Un père abattu de quatre balles dans un parking à Nanterre, sous les yeux horrifiés de son fils de 11 ans. Trois suspects en garde à vue, mais le pourquoi de ce crime froid demeure un énigme glaçante...
Un homme de 41 ans, père de famille, a été froidement exécuté dans le parking souterrain de sa résidence à Nanterre, sous le regard terrifié de son fils âgé de seulement 11 ans. Quatre balles, dont une en plein cœur, ont mis fin à sa vie en quelques instants ce matin du 18 février 2025. Cette scène d’une violence extrême, survenue dans un cadre habituellement banal du quotidien, soulève de nombreuses questions sur les raisons profondes d’un tel acte et sur les ramifications possibles dans un milieu où les règlements de comptes ne pardonnent pas.

Un assassinat méthodique qui glace le sang

Le drame s’est déroulé boulevard Georges-Clémenceau, dans les Hauts-de-Seine. Mohand B., surnommé « Chameau » dans certains cercles, sortait vraisemblablement de chez lui accompagné de son jeune fils lorsqu’un tireur encagoulé a surgi. Les coups de feu ont retenti dans le parking fermé, transformant un espace ordinaire en scène de crime. La victime s’est effondrée, mortellement touchée, tandis que l’enfant assistait impuissant à l’exécution de son père. Les secours, arrivés rapidement, n’ont pu que constater le décès en fin de matinée.
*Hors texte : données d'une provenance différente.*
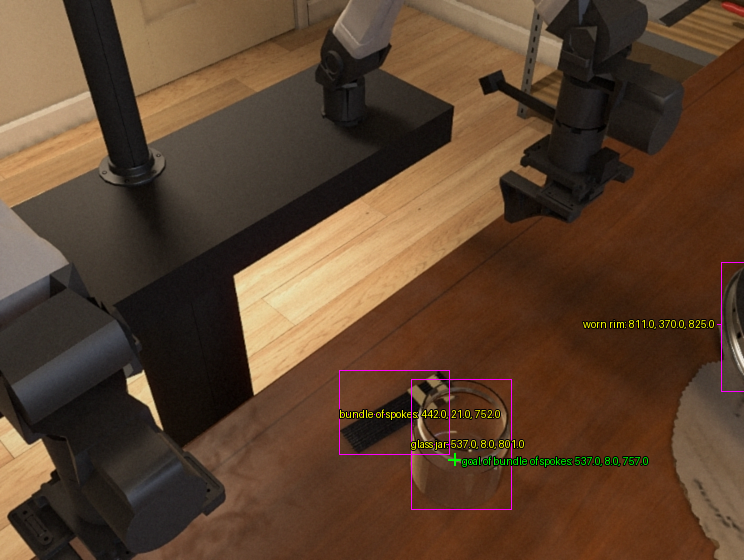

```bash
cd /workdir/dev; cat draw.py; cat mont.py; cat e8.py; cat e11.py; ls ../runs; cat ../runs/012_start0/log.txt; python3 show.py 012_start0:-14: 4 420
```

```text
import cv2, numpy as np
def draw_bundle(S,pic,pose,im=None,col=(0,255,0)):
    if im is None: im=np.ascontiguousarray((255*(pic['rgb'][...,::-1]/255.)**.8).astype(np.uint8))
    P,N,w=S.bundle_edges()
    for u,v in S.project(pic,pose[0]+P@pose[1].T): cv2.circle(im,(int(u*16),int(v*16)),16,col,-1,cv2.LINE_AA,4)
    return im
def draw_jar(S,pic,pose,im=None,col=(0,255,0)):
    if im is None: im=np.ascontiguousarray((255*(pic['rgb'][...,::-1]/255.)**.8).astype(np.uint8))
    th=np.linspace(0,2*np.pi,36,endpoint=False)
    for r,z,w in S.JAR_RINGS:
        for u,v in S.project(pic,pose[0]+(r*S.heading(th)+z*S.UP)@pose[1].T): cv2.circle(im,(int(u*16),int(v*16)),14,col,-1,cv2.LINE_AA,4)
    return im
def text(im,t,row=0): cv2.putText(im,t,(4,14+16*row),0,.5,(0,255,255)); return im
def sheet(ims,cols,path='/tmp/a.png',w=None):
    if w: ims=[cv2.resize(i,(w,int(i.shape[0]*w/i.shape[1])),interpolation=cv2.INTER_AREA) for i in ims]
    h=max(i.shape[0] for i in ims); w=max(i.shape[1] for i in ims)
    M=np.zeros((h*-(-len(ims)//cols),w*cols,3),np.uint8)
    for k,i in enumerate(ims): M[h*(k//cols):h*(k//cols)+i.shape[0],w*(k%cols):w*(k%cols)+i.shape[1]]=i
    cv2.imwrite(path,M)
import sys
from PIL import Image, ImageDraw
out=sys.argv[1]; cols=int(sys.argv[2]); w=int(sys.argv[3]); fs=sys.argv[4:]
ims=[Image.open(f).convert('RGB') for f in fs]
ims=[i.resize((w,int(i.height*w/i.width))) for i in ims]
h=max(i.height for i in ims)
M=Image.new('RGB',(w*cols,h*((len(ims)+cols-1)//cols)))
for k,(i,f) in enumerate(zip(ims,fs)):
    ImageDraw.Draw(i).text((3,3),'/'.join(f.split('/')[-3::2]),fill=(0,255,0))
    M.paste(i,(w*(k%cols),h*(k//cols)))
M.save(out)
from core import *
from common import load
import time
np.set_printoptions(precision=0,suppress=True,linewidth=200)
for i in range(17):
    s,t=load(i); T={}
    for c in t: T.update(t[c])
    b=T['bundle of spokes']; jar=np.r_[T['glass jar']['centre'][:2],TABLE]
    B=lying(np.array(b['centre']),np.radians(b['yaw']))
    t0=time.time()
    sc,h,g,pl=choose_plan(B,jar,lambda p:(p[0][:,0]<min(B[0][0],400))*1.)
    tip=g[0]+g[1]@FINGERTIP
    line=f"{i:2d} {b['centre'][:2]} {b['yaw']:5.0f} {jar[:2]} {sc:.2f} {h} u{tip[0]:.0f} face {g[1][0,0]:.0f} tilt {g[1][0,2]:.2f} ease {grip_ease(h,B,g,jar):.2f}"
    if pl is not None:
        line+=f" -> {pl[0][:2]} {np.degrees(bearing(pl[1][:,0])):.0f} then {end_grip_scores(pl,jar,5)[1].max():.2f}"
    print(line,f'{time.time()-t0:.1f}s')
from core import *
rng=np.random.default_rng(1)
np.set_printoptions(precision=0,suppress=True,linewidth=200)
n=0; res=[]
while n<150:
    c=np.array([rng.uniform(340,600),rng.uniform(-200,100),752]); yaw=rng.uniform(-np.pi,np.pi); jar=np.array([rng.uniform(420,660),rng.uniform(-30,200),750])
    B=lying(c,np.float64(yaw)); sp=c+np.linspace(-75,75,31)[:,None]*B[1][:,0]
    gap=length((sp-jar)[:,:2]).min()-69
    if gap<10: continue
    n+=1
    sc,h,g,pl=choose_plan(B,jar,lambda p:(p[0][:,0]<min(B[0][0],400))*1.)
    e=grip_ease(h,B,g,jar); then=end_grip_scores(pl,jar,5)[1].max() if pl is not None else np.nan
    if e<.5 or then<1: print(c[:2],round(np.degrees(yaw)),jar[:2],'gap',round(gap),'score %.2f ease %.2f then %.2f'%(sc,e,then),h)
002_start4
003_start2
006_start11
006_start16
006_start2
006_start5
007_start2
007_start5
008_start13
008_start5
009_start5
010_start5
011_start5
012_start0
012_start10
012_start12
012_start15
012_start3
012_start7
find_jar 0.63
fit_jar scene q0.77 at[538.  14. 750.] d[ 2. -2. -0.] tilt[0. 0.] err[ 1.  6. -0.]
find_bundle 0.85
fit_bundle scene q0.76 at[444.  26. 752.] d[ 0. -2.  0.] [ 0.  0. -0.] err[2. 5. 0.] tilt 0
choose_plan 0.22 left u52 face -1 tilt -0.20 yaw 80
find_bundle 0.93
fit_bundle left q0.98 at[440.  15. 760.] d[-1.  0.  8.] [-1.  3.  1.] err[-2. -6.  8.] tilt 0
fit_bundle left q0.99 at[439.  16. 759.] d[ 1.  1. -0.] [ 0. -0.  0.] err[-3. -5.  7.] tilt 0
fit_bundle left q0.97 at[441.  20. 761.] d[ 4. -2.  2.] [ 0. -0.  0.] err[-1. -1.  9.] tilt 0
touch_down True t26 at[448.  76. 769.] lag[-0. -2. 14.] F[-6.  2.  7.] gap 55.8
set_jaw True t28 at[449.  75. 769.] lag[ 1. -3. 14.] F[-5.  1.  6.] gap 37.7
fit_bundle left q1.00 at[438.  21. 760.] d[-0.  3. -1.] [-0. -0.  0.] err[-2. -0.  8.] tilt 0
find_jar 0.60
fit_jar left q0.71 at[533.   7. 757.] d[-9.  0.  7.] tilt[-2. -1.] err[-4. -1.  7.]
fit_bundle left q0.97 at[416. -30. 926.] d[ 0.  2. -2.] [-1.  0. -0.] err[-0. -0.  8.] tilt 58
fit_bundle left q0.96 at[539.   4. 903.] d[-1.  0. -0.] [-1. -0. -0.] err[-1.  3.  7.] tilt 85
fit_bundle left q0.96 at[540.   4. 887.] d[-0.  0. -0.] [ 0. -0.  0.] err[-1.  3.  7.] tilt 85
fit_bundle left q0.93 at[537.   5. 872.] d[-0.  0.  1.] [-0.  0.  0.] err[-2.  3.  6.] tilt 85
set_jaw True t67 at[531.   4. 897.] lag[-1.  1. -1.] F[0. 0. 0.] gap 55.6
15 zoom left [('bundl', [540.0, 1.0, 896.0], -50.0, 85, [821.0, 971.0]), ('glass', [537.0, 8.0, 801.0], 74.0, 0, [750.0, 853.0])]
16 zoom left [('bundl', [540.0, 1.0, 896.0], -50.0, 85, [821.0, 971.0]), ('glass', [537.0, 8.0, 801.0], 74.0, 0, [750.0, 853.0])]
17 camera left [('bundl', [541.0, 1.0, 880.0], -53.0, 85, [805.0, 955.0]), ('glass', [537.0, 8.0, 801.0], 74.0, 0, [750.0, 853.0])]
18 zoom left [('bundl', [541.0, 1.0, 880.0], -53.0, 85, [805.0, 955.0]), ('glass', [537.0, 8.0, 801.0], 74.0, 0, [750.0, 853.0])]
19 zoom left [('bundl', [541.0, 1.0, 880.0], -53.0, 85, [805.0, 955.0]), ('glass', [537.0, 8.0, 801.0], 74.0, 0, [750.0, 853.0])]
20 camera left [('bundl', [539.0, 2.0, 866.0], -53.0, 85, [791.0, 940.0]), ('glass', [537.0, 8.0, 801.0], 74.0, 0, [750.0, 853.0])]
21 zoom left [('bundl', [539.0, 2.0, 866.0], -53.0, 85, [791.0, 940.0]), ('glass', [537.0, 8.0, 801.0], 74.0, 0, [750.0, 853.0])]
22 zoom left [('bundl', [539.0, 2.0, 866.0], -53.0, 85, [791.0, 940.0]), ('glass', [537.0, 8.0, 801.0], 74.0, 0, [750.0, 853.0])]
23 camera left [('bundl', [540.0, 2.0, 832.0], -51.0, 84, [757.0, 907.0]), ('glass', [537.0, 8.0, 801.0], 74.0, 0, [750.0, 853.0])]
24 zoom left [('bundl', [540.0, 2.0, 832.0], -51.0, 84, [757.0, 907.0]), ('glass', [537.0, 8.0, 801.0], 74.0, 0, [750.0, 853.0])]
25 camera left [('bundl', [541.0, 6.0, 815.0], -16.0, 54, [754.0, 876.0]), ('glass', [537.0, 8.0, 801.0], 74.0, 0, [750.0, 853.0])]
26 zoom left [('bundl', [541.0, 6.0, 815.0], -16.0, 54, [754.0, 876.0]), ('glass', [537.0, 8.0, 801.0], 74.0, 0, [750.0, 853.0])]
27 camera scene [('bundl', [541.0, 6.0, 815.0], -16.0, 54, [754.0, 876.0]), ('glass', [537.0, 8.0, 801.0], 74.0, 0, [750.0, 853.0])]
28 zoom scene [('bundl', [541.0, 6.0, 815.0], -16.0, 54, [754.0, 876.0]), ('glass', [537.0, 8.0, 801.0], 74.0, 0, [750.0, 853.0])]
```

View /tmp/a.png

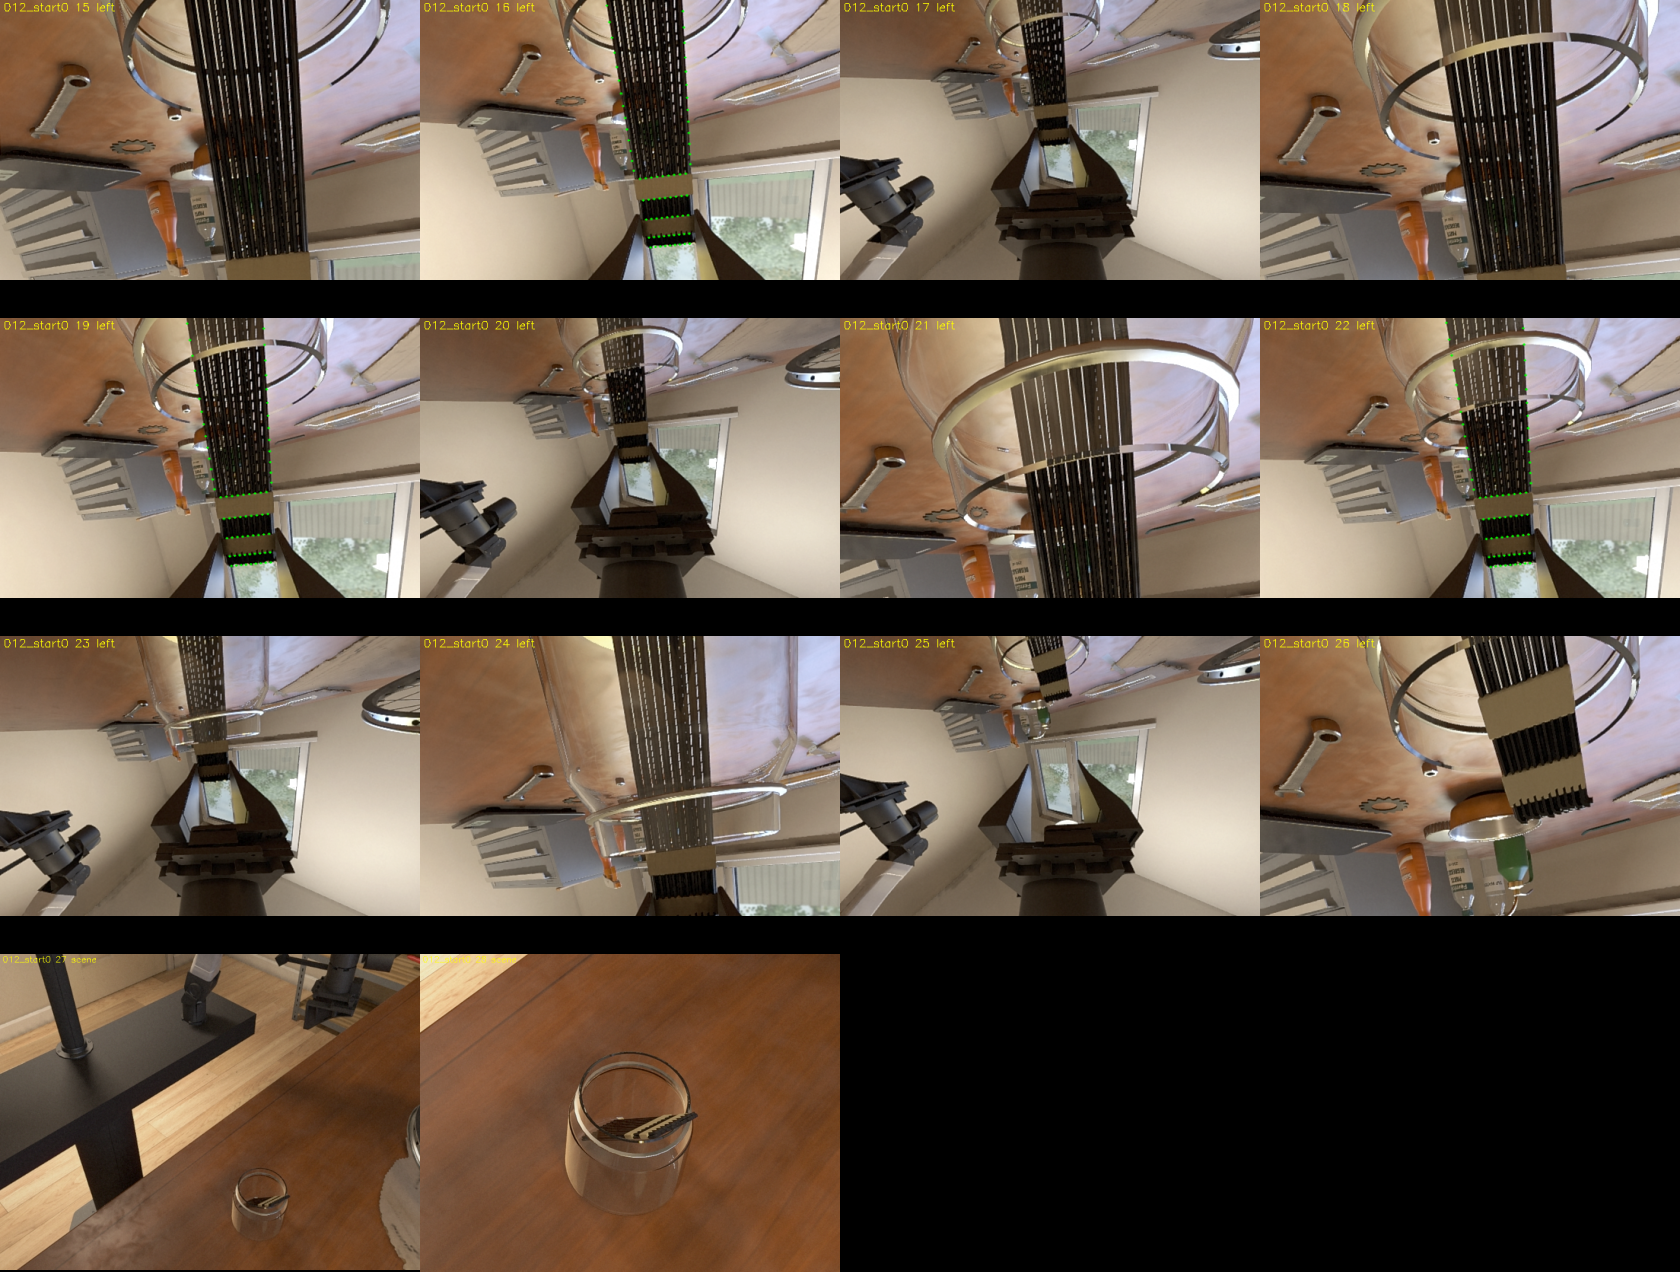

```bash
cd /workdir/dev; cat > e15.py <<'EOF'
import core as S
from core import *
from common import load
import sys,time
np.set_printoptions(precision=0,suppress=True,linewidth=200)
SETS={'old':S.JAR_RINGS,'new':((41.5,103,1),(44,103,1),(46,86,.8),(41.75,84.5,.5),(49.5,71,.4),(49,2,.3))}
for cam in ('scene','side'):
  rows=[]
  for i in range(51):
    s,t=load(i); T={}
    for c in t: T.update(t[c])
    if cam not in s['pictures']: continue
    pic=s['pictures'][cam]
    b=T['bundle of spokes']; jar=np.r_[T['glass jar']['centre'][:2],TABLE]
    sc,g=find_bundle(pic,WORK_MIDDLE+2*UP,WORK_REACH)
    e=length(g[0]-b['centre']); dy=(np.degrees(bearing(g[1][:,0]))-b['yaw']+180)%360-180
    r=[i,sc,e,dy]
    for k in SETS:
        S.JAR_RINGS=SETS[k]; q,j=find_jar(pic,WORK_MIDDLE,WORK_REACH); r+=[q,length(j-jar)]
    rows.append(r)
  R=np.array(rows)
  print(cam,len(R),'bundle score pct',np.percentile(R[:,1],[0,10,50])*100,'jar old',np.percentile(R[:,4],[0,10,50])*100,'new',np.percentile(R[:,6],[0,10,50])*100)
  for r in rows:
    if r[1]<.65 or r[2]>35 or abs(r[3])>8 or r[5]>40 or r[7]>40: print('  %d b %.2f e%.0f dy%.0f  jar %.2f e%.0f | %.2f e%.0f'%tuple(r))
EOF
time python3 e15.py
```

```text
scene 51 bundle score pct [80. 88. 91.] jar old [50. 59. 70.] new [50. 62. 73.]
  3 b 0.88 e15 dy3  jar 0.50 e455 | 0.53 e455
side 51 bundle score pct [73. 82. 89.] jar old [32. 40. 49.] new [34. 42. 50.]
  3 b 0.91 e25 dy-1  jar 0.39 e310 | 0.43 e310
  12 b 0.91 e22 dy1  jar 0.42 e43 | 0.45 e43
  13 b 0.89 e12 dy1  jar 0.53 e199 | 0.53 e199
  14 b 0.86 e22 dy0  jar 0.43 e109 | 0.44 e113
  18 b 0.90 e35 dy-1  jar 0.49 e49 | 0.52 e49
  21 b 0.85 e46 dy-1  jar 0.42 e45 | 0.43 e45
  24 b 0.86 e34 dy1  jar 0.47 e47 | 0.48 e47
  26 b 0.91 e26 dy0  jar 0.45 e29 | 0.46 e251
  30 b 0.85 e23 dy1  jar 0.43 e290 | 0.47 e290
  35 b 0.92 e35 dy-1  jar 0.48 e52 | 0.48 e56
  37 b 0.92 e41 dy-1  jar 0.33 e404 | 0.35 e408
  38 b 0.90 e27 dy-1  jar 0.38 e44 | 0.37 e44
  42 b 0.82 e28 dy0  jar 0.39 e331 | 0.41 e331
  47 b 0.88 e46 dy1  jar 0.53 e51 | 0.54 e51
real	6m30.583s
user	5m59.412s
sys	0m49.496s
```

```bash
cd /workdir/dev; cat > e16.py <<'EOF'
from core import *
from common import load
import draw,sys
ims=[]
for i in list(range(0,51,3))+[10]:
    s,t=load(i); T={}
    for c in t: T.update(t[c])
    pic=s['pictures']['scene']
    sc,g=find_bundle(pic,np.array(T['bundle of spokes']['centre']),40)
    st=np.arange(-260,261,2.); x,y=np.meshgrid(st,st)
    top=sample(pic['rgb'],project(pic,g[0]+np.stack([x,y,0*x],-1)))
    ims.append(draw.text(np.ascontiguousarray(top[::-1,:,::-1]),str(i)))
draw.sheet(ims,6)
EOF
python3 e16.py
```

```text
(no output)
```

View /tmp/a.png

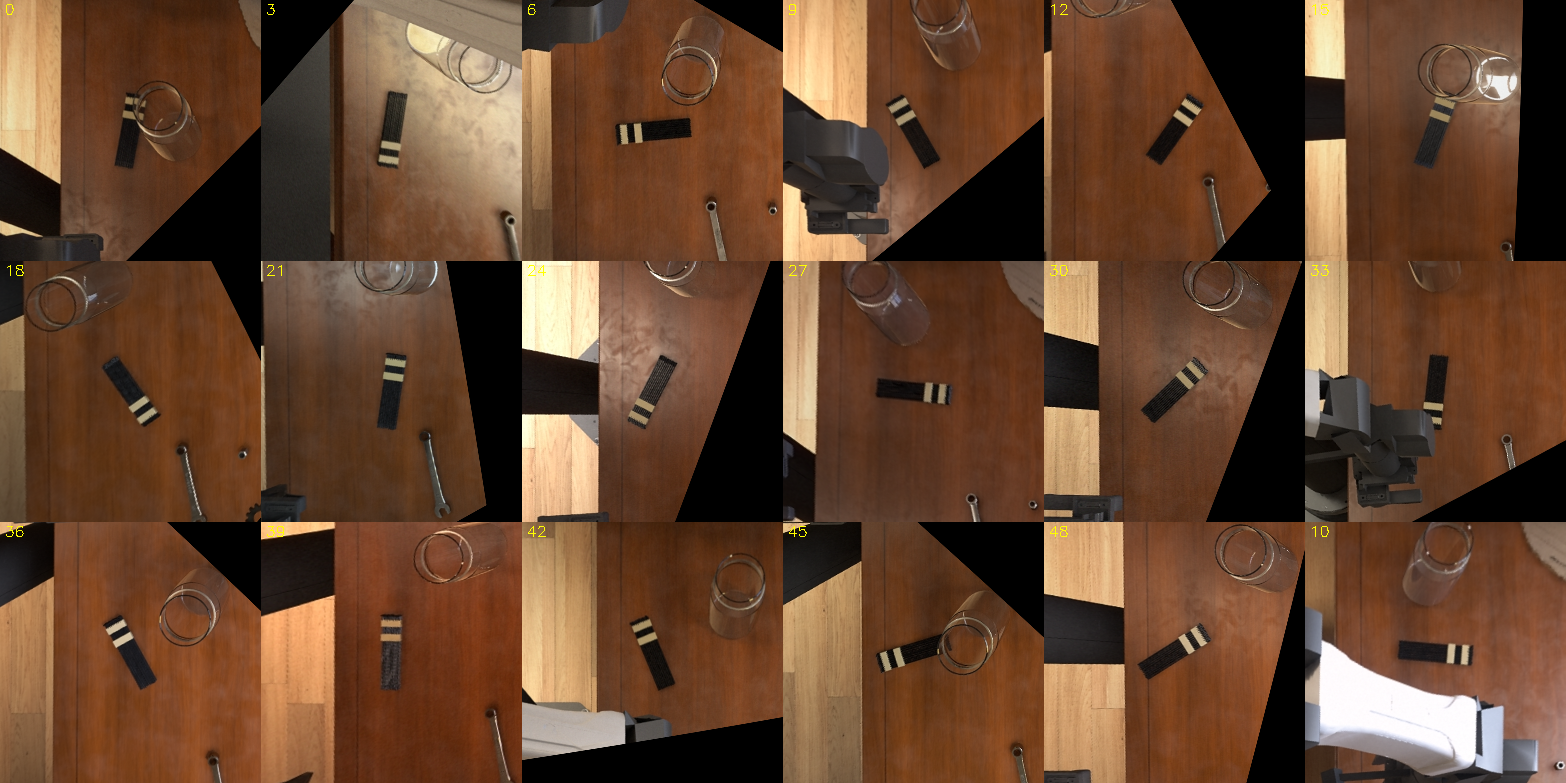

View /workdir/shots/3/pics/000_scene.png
Ce meurtre n’a rien d’un acte impulsif. La précision des tirs, le choix d’un lieu familier à la victime et la fuite rapide du tireur indiquent une préparation minutieuse. Les enquêteurs ont rapidement privilégié la piste d’une exécution ciblée, avec une organisation qui évoque les méthodes des bandes criminelles bien structurées. Le RAID a été déployé sur place par précaution, le tireur ayant potentiellement été identifié comme un résident de l’immeuble, ce qui a conduit à boucler le quartier pendant plusieurs heures.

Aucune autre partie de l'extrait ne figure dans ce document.